I realized last night at SummerThing, where we took the kids to the yearly carnival that our small town invests in, I'm different than the average girl. I'm not entirely pleased with how I come across to my peers, probably overly-confident and sure of my views, and that gets more obnoxious every year. I can't help it.
I look around at the women who are in the same boat that I am, and imagine their interests extending mostly to fashion, their children, personal dramas, etcetera. I'm not saying I'm perfect, or that I'm too good or above all that. But I can't look at the world around me in the same way that I assume they have. And I admit it's assuming, I'm probably faulty in assuming that.
I look at the men walking beside their wives, I hope it doesn't offend anyone that I'm saying that. And I imagine that some, if not all of these guys, are simultaneously defending our freedoms, or have actually been to war, and seen the worst of the worst sides of man. I wonder if they might be acting happy for the most part, but have actually stood by watching helplessly as some child or infant is terrorized and screaming in some neighboring foreign land.
Perhaps none of them have, maybe it's purely projection, but I sympathize with THEIR cause above and beyond anything an average woman looks at. I feel like freedom is so fragile, and walking through history I recognize its aliveness. It's just a step away that we all depended on stealing and intimidating and destroying each other, just to get the very basics of our needs met.
The educated were the ones who took the helm. The self-proclaimed leaders, because nobody else had faith or courage to decide it, they were the ones that brought civilization into our laps. Much blood was shed, horrific sacrifices were made just to get us where we are today. I'm like ten years beyond still blaming the rest of the world for not getting it, for not understanding that it's entirely up to us to keep our standards for our own selves high enough to accomplish that.
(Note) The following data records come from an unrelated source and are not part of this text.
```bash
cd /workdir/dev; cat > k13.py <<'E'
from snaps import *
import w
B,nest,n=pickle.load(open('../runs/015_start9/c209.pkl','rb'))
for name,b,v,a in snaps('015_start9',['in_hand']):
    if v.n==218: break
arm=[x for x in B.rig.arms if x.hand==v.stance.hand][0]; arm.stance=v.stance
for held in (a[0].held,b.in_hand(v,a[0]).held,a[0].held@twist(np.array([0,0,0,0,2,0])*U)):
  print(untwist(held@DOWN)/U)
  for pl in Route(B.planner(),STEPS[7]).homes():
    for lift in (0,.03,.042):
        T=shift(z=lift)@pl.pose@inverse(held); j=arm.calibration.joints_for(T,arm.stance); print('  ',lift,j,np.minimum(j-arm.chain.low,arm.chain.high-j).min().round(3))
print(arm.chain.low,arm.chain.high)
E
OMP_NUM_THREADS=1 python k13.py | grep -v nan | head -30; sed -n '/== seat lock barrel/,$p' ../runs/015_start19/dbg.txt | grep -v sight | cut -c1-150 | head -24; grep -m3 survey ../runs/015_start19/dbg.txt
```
In the blink of an eye we could spiral backwards into the dark ages. Even precious America, only two hundred years old could be lost. Nobody seems to get that in their insistence that we just follow our whims, and take every other principle and standard of behavior for granted. We are who we are because we've held onto the virtues of the past. We stay who we are because we firmly insist that we pay close attention to how we decide to act. It can all be lost in the blink of an eye, it can.